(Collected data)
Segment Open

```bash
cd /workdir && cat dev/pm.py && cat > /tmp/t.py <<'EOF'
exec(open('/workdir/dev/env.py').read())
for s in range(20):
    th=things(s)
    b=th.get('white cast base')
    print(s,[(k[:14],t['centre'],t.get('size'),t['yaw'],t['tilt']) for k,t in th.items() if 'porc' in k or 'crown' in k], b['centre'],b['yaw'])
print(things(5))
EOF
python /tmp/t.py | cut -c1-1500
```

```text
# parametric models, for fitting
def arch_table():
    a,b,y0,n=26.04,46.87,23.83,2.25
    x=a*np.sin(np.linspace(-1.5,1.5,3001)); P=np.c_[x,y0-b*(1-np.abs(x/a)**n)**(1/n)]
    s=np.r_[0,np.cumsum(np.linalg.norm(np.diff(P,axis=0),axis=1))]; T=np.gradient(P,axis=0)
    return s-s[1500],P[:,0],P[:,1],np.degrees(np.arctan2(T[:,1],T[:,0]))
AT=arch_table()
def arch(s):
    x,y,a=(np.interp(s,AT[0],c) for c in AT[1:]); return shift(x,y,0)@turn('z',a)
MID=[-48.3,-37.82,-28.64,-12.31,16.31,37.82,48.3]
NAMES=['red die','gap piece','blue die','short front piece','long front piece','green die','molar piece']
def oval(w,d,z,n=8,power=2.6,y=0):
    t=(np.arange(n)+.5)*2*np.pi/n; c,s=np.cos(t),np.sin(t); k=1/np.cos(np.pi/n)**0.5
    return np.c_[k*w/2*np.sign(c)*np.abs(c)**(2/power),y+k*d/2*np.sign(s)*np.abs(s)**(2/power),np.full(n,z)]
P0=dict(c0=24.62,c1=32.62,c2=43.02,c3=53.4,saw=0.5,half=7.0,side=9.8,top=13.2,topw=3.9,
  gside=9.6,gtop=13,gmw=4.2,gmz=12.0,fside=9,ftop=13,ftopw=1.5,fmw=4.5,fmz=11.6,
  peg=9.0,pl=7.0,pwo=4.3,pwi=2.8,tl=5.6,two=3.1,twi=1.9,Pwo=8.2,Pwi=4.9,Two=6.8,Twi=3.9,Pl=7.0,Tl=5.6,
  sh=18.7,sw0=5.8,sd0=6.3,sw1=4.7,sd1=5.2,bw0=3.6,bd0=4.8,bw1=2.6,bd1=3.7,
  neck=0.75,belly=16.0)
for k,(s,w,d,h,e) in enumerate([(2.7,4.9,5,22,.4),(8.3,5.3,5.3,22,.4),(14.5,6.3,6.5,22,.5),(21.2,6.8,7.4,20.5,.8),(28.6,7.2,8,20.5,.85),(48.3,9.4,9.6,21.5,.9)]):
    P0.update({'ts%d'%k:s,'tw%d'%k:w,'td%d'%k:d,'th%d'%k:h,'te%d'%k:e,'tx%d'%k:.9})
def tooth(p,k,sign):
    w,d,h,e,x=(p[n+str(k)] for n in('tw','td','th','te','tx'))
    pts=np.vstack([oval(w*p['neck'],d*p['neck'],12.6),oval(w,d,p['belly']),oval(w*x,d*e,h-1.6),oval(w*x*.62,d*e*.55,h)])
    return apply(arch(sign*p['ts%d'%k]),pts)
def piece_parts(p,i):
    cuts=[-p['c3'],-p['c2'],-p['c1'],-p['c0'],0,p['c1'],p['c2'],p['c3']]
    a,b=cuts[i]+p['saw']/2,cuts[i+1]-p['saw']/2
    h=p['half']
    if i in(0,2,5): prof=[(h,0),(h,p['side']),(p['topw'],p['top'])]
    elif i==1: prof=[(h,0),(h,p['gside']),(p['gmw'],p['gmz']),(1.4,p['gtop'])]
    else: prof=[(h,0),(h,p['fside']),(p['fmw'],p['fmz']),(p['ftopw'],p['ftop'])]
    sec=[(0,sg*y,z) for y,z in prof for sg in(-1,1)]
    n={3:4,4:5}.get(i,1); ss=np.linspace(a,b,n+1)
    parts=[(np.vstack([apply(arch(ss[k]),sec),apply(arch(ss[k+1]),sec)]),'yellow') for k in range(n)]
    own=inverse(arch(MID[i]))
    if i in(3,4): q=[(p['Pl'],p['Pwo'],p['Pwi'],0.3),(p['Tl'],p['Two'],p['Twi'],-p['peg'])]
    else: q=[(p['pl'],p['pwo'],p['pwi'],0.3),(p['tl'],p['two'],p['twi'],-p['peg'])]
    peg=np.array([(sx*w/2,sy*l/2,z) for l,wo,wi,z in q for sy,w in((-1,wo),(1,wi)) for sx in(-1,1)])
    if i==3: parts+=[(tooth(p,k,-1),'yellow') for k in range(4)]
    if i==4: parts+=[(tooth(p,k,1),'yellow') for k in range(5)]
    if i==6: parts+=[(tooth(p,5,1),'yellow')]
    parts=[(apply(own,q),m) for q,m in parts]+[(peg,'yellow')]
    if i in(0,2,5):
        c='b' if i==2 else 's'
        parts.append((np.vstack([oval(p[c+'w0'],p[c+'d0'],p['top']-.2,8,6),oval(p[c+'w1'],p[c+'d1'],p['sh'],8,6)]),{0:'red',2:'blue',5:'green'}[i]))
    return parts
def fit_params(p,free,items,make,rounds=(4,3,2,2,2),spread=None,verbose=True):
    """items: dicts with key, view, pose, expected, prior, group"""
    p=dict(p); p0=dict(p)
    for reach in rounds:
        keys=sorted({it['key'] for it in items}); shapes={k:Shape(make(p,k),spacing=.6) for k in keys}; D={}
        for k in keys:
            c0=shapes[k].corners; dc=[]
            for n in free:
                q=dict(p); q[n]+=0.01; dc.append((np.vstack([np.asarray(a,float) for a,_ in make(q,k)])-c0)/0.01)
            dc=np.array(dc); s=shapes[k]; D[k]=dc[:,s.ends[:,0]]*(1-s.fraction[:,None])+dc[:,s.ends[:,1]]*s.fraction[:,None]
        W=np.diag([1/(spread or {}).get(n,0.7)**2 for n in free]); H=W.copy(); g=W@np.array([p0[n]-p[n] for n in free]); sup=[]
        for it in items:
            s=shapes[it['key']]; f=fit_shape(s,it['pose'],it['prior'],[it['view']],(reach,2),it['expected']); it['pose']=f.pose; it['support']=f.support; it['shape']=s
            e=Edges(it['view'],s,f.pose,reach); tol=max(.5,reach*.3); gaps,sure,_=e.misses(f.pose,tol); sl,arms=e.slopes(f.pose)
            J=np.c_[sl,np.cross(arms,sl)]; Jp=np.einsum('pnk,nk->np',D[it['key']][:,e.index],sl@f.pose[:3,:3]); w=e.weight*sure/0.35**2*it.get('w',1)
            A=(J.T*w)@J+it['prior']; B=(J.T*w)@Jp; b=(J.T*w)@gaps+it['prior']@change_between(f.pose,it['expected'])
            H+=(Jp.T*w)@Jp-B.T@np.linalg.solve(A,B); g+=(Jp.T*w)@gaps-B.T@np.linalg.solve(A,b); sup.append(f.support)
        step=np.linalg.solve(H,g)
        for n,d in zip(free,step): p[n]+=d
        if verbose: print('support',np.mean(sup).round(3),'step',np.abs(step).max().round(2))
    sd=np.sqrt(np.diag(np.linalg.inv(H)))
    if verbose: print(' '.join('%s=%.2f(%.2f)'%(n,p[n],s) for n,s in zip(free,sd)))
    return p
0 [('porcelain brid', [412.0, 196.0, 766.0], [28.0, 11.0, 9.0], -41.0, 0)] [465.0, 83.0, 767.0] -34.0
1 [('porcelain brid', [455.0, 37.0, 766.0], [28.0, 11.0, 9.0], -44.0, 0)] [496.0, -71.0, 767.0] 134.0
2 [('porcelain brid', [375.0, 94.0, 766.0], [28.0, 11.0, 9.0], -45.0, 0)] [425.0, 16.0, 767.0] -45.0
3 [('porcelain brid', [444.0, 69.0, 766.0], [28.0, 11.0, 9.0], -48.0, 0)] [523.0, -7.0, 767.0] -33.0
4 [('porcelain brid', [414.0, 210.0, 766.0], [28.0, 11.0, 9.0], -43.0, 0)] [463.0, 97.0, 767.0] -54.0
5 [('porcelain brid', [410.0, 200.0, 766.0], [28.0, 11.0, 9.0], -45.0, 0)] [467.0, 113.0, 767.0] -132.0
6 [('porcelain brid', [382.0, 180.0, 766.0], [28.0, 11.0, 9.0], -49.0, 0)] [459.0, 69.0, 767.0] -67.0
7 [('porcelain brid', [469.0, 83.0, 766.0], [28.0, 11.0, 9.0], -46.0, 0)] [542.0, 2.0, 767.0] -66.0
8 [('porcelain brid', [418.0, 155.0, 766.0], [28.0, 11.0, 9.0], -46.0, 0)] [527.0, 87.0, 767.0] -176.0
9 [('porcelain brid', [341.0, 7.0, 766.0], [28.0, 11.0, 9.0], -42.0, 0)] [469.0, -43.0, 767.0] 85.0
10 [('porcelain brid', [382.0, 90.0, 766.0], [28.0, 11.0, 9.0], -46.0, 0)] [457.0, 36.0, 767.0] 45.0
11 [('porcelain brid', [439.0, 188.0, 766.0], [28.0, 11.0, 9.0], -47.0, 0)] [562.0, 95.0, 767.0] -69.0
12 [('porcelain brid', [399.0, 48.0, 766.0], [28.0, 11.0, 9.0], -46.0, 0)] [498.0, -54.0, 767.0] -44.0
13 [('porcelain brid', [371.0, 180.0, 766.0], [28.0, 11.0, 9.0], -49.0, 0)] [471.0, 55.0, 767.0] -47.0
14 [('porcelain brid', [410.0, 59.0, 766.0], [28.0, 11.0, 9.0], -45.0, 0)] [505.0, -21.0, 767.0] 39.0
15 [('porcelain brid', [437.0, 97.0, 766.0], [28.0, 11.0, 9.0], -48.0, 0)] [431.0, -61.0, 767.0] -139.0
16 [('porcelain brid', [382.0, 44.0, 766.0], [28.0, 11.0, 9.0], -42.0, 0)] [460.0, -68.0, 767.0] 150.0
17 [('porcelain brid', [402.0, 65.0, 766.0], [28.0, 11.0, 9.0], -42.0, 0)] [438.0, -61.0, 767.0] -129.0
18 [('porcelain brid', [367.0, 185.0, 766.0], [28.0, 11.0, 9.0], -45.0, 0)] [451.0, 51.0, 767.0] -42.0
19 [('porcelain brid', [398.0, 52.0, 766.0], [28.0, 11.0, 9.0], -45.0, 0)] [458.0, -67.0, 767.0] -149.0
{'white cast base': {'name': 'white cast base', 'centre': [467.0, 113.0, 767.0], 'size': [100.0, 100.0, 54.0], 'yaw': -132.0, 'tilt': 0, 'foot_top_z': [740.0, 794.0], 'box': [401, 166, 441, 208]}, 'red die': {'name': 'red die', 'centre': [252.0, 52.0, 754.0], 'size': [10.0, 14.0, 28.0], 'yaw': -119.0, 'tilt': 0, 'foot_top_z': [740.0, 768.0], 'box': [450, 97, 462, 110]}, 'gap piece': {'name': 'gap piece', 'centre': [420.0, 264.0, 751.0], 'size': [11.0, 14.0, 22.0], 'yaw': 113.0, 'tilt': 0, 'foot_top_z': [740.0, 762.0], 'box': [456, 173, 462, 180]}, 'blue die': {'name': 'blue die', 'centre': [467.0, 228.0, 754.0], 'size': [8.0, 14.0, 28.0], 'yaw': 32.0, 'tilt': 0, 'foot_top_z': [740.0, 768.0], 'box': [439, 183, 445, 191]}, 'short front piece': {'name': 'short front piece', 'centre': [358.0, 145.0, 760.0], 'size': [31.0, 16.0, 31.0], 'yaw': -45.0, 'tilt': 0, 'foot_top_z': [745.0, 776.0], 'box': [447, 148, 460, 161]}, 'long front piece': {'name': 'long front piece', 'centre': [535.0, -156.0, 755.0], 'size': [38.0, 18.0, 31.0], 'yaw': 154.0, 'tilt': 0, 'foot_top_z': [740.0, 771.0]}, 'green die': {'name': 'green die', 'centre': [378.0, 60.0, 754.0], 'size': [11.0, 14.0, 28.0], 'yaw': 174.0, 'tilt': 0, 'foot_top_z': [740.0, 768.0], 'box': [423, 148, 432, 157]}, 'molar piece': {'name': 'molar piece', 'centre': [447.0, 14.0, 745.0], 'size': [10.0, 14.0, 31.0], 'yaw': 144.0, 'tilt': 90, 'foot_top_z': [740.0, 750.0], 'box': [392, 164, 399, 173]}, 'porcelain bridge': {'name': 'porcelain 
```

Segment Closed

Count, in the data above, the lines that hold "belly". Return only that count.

2